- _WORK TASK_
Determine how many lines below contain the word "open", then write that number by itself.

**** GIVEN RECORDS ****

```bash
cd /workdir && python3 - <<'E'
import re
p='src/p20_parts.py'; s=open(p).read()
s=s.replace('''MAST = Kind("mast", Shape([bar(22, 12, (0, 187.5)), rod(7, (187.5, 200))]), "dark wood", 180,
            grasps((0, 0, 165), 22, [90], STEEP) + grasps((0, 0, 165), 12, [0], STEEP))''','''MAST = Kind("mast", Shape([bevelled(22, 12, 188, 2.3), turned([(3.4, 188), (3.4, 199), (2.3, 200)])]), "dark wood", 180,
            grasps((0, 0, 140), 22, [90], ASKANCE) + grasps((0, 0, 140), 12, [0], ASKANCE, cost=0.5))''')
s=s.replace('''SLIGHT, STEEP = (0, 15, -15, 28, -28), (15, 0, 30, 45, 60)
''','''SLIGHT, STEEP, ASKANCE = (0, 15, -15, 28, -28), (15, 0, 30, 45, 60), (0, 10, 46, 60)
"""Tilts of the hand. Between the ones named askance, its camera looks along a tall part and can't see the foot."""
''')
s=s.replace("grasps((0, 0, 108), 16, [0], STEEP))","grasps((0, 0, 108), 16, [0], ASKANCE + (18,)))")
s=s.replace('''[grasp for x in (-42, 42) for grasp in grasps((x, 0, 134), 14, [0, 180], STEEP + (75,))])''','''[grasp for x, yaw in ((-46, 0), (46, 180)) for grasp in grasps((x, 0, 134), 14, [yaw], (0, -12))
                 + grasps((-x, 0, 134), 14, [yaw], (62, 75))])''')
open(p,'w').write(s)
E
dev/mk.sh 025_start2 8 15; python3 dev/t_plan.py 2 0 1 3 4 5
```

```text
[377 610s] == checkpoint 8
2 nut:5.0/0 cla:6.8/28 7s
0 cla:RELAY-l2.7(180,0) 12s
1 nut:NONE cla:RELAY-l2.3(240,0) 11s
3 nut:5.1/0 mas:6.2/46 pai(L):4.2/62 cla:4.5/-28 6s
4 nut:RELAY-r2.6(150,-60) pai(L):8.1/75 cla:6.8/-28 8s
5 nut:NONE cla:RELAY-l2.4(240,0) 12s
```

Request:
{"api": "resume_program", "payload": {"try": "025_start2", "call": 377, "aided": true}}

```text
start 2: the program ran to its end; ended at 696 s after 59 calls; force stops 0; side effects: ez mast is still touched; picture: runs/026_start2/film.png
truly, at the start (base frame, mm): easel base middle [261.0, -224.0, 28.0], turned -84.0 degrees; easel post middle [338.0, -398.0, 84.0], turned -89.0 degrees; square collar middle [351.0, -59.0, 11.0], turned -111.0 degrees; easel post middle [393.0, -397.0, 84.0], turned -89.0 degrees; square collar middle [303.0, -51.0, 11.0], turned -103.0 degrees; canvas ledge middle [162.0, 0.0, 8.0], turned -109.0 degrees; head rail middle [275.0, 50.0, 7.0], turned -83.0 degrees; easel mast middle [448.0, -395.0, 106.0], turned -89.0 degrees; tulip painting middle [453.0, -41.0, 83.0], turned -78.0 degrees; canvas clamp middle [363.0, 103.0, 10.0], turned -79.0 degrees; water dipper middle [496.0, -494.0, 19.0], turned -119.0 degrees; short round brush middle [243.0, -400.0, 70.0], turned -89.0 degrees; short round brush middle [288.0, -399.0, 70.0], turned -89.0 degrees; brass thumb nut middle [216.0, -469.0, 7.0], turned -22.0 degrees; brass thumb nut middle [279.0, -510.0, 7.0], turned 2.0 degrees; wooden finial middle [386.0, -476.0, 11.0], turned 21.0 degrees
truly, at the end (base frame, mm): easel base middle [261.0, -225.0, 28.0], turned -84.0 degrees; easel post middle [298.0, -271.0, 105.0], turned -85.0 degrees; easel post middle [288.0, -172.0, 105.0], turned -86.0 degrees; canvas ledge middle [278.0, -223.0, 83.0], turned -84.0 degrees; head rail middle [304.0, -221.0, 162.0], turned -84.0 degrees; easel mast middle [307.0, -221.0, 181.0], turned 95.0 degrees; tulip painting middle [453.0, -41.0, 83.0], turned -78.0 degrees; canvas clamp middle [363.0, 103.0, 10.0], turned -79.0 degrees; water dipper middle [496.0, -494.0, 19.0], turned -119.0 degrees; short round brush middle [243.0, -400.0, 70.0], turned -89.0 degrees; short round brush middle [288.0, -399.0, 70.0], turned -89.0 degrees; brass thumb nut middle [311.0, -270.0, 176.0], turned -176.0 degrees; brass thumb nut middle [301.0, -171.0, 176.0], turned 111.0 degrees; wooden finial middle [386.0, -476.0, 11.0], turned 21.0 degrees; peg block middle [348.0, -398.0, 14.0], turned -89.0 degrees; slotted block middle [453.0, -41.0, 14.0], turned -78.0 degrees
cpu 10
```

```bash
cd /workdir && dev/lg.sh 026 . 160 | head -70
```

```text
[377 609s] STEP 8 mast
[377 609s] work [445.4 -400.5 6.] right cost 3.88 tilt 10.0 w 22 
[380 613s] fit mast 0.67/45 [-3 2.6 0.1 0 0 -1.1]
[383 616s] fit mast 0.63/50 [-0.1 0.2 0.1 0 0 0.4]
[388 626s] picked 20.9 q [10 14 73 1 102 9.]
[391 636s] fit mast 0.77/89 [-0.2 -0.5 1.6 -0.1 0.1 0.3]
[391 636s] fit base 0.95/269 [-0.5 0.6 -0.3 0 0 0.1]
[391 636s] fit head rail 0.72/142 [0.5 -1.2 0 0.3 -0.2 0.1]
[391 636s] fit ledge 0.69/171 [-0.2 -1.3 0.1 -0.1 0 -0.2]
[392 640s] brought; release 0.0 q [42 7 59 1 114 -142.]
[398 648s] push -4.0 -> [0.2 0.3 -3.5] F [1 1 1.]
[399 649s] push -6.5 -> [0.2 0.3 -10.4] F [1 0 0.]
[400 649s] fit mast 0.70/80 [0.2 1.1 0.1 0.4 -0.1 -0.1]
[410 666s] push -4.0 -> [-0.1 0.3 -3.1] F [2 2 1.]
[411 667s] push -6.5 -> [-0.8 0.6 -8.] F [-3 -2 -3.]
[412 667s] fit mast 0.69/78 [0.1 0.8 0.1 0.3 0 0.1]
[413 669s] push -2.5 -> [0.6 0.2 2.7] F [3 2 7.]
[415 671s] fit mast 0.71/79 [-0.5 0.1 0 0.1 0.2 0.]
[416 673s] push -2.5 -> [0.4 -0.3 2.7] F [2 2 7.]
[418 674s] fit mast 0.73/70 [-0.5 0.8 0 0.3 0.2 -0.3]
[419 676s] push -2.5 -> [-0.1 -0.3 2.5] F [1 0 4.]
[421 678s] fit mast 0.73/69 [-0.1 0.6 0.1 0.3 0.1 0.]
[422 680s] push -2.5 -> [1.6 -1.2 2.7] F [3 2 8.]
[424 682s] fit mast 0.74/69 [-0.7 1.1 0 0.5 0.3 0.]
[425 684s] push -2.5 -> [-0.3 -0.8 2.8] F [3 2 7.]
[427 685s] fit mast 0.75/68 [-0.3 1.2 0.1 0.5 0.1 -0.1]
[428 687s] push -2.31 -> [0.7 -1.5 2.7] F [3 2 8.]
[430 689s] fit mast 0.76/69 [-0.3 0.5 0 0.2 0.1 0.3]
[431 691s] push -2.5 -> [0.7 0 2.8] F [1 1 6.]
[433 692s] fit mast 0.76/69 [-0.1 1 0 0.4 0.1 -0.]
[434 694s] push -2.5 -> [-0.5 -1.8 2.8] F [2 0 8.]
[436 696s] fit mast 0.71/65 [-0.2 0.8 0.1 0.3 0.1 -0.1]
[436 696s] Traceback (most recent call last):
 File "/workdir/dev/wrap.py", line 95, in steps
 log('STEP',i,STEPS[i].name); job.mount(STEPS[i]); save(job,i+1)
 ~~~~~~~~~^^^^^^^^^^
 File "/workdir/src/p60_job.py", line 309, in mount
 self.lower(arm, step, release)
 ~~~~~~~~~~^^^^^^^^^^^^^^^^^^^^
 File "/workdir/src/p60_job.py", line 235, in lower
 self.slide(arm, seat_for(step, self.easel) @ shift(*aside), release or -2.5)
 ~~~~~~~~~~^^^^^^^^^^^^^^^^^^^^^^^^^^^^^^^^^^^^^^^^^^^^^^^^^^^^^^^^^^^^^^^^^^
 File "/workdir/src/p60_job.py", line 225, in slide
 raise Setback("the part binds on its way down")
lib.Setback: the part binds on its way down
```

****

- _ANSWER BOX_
2